Salud para mí, trabajo para mi marido.
No temas de ser lento, teme solo a detenerte.
Derramar vino, buen desatino; derramar sal, mala señal.
No comer por no cagar es doble ahorrar.
Apúrate despacio, sin prisa y sin pausa, y cuando llegues a la cumbre de la montaña, sigue subiendo.
Si tienes un amigo, visítalo con frecuencia pues las malas hierbas y las espinas invaden el camino por donde nadie pasa.

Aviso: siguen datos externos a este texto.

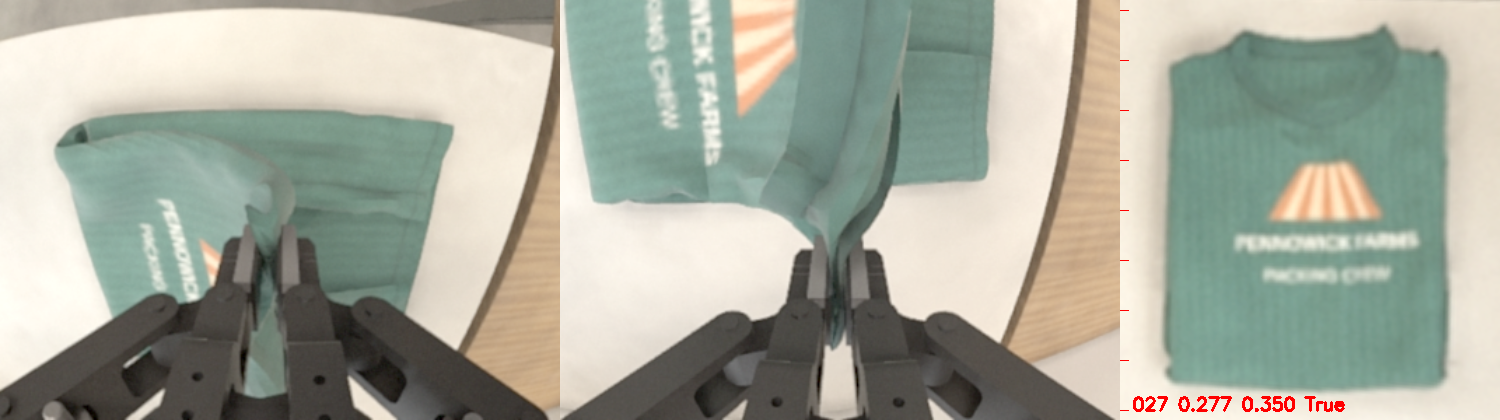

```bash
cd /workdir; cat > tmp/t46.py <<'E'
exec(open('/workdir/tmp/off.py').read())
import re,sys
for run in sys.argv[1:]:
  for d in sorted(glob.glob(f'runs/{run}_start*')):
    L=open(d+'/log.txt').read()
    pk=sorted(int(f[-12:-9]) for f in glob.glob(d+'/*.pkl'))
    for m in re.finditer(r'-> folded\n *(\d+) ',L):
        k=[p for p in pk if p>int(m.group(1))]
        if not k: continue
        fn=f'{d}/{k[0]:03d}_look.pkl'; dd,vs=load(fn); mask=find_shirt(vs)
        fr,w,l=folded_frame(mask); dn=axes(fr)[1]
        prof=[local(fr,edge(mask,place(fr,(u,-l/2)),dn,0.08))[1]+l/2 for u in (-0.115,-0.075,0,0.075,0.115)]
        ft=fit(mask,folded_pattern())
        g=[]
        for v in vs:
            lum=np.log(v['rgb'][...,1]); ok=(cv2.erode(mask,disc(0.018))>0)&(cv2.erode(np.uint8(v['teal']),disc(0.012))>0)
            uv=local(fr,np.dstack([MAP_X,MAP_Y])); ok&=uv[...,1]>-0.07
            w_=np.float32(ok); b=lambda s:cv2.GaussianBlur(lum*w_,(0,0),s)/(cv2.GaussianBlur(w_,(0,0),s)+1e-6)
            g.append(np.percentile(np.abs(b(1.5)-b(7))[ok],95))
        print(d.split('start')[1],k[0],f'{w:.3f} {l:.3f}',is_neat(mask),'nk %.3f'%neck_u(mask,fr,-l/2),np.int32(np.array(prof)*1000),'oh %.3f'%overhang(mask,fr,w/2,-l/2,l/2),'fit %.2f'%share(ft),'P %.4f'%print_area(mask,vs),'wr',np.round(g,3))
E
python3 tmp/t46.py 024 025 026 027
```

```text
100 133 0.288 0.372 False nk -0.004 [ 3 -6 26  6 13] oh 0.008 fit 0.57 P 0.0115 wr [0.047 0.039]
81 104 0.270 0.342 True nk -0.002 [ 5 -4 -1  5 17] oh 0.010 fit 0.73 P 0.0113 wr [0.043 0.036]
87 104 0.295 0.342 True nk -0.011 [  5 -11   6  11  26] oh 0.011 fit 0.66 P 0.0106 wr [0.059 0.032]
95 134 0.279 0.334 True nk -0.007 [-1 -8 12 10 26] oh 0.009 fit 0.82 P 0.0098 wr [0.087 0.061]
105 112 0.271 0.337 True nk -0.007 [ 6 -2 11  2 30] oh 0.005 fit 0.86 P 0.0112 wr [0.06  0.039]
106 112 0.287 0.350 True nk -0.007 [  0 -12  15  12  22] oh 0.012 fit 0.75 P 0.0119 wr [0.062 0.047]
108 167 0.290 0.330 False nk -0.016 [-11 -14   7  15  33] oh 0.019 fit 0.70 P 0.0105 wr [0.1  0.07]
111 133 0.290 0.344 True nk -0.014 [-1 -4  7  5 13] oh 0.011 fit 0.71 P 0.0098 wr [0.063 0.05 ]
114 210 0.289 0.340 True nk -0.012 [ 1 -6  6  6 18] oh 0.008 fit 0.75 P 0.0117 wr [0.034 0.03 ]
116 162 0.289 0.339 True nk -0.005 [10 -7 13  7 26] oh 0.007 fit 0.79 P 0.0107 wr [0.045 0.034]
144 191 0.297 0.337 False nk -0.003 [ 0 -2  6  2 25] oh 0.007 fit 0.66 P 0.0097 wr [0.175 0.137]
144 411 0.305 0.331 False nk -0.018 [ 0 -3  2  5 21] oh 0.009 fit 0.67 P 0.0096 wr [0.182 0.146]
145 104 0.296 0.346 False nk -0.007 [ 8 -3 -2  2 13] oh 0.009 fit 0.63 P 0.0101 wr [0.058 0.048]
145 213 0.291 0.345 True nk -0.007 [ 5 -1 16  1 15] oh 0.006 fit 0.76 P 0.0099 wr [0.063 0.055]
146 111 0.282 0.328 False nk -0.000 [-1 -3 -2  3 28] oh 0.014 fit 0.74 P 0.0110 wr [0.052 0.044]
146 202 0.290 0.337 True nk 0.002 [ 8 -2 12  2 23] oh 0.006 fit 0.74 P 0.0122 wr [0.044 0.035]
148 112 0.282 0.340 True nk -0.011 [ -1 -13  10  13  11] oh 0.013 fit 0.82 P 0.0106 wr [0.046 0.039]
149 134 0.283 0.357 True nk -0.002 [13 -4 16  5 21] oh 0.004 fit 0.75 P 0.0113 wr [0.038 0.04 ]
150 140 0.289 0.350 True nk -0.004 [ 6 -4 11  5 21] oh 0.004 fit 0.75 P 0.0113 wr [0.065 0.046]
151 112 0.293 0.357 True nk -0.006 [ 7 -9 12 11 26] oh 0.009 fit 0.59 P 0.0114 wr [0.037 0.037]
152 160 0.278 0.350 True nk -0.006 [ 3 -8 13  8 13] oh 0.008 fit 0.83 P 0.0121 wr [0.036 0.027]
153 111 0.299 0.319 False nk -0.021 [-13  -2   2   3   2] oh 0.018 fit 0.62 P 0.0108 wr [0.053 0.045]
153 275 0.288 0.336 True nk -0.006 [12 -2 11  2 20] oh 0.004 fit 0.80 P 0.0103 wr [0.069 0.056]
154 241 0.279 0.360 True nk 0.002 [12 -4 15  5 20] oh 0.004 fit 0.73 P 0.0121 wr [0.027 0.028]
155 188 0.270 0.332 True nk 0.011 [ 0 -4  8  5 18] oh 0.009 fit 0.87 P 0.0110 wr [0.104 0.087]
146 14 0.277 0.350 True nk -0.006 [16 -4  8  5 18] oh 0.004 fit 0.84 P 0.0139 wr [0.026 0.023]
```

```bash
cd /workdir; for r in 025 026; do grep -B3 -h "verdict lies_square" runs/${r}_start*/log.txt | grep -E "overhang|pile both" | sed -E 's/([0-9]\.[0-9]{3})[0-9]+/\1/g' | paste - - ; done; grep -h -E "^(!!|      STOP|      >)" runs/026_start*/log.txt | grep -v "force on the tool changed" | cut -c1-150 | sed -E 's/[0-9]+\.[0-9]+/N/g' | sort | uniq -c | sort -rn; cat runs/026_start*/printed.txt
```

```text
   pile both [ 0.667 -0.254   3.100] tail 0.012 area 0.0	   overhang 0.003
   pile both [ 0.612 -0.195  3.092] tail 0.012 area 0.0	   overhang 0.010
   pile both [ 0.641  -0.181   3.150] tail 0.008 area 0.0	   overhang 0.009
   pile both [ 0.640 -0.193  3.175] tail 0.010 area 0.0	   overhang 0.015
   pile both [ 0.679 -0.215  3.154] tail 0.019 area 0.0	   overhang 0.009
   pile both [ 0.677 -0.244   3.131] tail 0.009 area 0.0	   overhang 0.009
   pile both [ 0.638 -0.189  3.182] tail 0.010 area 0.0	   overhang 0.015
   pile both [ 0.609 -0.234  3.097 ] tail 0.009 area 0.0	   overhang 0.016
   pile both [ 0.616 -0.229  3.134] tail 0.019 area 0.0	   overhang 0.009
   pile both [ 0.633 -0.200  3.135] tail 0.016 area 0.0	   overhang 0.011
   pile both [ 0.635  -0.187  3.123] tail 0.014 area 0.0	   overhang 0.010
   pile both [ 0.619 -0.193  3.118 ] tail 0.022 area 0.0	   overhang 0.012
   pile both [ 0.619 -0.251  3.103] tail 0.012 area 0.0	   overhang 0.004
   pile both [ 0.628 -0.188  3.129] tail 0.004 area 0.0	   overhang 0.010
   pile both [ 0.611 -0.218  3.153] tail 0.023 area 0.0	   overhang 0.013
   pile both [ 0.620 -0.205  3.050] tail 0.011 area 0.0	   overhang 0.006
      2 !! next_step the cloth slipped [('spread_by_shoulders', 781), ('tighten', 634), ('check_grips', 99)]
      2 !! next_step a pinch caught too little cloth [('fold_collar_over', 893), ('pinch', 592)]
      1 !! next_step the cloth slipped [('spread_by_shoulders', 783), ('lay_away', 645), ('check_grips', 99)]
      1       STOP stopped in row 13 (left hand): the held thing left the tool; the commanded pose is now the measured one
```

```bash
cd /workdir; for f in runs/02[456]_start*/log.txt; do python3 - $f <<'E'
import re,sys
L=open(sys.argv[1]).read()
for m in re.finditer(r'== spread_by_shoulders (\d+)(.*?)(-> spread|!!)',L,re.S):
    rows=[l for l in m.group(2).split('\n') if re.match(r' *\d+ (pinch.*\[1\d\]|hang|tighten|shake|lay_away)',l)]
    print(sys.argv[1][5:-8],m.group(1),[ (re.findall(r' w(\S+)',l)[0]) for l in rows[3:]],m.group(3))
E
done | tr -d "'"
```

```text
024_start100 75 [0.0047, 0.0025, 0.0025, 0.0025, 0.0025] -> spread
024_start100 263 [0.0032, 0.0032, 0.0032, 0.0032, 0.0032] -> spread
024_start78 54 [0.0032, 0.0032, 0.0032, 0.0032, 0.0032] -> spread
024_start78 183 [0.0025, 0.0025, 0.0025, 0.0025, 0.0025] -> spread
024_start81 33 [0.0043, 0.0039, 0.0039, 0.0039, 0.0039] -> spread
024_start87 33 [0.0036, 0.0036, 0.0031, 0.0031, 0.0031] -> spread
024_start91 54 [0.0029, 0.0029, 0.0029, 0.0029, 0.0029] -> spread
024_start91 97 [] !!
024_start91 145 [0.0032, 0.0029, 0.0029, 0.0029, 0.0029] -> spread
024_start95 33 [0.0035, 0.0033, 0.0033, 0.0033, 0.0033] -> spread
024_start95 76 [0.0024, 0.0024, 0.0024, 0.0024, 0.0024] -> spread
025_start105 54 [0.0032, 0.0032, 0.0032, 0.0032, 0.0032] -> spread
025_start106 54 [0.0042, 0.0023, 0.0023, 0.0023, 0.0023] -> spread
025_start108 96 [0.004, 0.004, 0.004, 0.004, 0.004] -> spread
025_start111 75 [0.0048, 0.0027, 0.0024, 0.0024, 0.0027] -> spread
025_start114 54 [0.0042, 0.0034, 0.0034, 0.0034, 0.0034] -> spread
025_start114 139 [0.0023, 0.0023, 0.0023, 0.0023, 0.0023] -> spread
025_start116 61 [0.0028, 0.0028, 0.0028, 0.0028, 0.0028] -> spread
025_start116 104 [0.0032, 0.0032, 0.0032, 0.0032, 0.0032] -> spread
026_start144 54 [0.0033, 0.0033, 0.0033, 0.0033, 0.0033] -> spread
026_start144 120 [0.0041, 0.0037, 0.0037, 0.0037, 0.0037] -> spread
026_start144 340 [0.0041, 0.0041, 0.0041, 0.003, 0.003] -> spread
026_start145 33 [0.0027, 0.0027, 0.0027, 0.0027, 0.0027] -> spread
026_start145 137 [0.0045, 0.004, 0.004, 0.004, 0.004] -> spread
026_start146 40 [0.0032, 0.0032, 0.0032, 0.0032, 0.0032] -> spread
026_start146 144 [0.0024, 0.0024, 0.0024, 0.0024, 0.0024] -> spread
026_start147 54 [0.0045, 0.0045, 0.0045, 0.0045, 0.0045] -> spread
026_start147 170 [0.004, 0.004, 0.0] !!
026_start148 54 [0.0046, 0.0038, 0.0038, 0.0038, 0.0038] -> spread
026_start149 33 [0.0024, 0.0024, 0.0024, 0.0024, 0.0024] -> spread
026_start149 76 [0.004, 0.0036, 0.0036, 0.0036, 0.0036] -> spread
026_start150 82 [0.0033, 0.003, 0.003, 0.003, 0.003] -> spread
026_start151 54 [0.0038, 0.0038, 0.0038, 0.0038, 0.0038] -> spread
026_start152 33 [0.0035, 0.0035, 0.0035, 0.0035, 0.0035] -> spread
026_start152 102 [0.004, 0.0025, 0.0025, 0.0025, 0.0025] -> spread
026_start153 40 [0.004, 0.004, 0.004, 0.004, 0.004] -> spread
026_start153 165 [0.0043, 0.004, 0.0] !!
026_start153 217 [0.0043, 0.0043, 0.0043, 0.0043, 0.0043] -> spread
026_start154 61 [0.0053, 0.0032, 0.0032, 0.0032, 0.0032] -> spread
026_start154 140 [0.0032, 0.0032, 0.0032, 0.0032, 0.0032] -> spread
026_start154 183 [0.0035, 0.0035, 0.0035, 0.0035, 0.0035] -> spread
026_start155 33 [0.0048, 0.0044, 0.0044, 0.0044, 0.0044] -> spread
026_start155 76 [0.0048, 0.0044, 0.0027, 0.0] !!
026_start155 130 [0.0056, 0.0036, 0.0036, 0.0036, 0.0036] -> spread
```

En la duda, ten la lengua muda.
El mejor adorno es, la modesta sencillez.
Para muestra basta un botón.
Caerle a uno la breva en la boca, no es suerte poca.
Si quieres vivir sano, hazte viejo temprano.
Id a la feria y veréis como os va en ella.
Las indirectas del padre Cobos.
Aceitunas, una o dos, y si tomas muchas, válgame Dios.
Quién retozó de soltera, no diga nada de la ajena.
No compres de quien compró; compra de quien heredó, que no sabe lo que costó.
Una vez al año no hace daño.
Hechos son amores y no buenas razones.
El que amenaza, pierda la ocasión de la venganza.
Hablar sin pensar es tirar sin apuntar.
A lo que has de negarte, niégate cuanto antes.
A quien lucha y suda la suerte le ayuda.
Haz tu casa al solano y vivirás sano.
Más vale un palabra a tiempo, que cien a destiempo.
Un hombre puede lo que sabe
Boca con rodilla, y al rincón con almohadilla.
La ocasión llega, llama y no espera.
Al amigo y al caballo, no hay que cansarlos.
A la virtud, menester hace espaldas.
Mejor el demonio que te hace progresar, que el ángel que te amenaza.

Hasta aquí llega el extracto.